睡眠不足の影響

睡眠不足が体に良くないことは分かっているという方は多いでしょうが、その具体性についてはどうでしょうか。

気になる死亡率との直接的な関係についてと、死に近づく一因となるさまざまな病気について順にお教えします。

睡眠と生命維持

一説によると睡眠は栄養の摂取よりも重要であると言われ、すでに幾つかの調査によって睡眠不足が続いている人は十分な睡眠をとっている人と比べて死亡率が3.2倍に跳ね上がることが分かっています。

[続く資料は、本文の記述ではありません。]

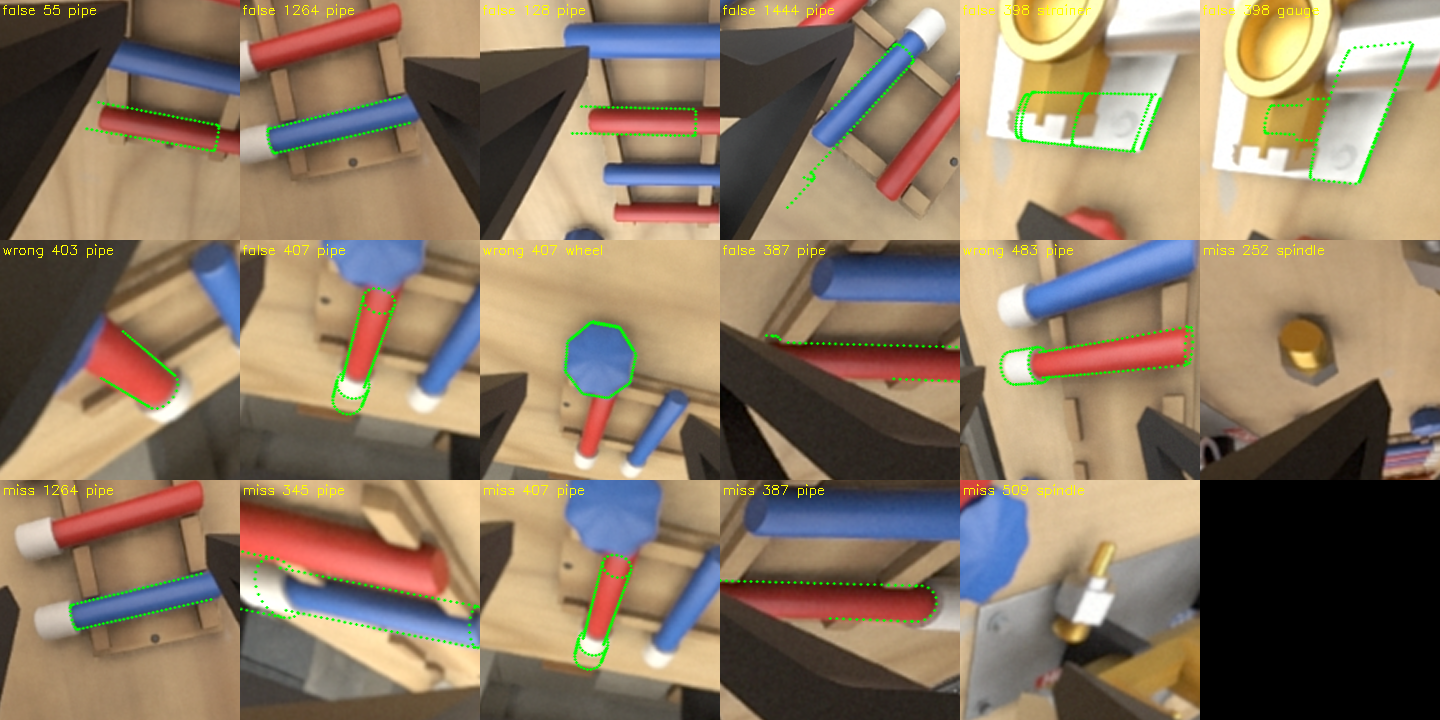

また、マウスを使った実験でその具体性についても明らかにされていて、マウスの睡眠を完全に遮断した場合、極端な衰弱と体温調節の不良、脳内の視床部分に損傷が生じ、食物を与えなかったマウスよりも先に、約1~2週間で死亡したとされています。


人の場合でも、断眠を続けると思考能力が落ち、妄想や幻覚が出て、相当期間、強制的に眠らせない状態でいたならばおそらく死亡すると言われています。


睡眠とガン


よく眠れない人はそうでない人に比べて4.7倍も発がんリスクが高いと言うデータがあります。そのデータによれば、寝つくまでの時間が長い(30分以上)、いびきが治らない期間が3年以上である、起床時に疲労感があるなどの睡眠に関する症状も発ガンリスクであると認められています。


睡眠と脳卒中・心筋梗塞


血圧は日内変動があり、夜は日中に比べて10~20%下がるのが正常で、下がり方が10%未満の場合は良くないとされています。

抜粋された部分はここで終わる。